Reconstruction of lost responses under external loads, e.g. ambient and seismic loading conditions, is important for structural health monitoring to evaluate the safety of structures. This paper proposes a Segment based Conditional Generative Adversarial Network (SegGAN), which is a powerful deep learning model for solving pixel-to-pixel tasks, to conduct structural dynamic response reconstruction. The proposed network consists of a bottlenecked generator and a segment based discriminator. Generator features skip and dense connections to improve feature extraction, and segment based discriminator uses conditioned input to facilitate generator to learn detailed and robust features. Numerical studies on a steel frame structure model are conducted to evaluate the accuracy and noise immunity of using SegGAN for structural response reconstruction.
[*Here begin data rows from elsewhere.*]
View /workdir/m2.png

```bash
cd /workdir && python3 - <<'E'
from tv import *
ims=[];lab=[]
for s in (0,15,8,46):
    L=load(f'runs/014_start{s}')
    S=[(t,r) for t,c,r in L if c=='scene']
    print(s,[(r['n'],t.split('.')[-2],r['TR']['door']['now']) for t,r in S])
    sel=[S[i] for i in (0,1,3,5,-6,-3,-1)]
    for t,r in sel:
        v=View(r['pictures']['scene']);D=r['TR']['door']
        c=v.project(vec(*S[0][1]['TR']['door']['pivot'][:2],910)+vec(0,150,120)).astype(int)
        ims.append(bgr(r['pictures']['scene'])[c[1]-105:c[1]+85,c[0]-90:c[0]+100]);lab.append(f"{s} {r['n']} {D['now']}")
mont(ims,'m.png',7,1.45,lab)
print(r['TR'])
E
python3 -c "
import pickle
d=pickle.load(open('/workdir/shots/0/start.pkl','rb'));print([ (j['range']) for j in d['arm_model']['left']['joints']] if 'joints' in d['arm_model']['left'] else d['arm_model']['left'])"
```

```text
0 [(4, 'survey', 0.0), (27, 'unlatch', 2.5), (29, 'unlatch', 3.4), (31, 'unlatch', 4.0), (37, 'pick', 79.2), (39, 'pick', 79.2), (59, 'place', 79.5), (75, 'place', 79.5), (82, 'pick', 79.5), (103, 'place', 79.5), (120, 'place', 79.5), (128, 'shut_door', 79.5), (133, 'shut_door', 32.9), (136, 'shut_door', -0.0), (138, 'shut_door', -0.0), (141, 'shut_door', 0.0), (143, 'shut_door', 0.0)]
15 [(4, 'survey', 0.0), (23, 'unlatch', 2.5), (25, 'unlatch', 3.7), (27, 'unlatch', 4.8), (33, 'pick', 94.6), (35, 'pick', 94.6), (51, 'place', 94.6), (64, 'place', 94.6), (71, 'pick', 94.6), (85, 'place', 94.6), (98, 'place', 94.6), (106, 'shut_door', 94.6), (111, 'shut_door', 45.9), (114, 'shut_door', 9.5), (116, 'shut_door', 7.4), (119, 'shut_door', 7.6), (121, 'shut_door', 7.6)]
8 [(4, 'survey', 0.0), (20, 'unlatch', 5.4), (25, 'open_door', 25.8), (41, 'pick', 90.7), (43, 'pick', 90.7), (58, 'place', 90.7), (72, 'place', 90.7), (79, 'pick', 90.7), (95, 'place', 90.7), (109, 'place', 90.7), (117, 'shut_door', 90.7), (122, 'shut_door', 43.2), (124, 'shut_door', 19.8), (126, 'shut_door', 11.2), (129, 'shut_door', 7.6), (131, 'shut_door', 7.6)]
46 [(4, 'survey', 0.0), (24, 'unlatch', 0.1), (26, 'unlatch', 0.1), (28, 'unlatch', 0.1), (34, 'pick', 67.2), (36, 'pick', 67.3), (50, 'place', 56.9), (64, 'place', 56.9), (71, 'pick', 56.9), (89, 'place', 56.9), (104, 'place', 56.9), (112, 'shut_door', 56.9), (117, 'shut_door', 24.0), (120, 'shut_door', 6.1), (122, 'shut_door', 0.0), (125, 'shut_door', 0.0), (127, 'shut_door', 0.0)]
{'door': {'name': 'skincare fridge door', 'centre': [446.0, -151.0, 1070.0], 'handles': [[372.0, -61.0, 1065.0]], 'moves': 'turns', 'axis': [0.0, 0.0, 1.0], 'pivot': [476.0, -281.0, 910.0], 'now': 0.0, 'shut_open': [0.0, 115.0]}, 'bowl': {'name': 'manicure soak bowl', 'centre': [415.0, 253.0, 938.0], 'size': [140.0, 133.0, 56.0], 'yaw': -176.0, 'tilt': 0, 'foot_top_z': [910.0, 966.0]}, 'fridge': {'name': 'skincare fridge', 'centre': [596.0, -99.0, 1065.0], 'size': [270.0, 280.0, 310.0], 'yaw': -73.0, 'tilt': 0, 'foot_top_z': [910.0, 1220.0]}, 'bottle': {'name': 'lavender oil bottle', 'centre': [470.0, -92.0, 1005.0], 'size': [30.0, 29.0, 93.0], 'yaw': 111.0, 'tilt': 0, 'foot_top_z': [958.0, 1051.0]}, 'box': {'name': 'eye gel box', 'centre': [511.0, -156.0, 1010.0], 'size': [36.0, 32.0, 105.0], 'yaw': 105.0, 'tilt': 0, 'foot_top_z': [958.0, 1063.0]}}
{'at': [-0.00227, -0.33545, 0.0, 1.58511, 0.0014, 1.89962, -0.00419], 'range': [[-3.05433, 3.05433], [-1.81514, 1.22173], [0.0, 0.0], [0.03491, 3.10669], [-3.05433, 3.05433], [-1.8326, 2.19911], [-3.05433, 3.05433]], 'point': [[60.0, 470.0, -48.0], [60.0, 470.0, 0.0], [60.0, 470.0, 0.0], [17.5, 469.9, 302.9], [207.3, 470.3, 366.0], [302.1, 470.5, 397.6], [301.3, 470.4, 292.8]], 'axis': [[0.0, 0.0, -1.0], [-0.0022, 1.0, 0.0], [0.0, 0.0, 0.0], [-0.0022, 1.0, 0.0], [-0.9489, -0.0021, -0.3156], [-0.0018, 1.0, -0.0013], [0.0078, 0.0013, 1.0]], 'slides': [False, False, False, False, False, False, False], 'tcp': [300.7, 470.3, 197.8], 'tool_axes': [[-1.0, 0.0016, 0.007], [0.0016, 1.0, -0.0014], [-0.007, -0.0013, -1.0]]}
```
The feasibility of using the reconstructed response for damage detection is also investigated. Numerical study on a nonlinear building model is performed to validate the capability and accuracy of using the proposed approach in nonlinear response features extraction and response reconstruction. Experimental studies on a laboratory steel frame structure are conducted to investigate the effectiveness and robustness of the proposed approach with limited training data from noisy and operational conditions, and a few sample data from earthquake loads for testing. The reconstruction results of using the proposed approach are compared with those generated by a densely connected network (DenseNet) with the same configuration as the generator and a traditional convolutional neural network (CNN). Responses from available and unavailable sensors are selected as input and output of these three networks, respectively. SegGAN outperforms the other two networks and produces outstanding reconstruction results in both time and frequency domains.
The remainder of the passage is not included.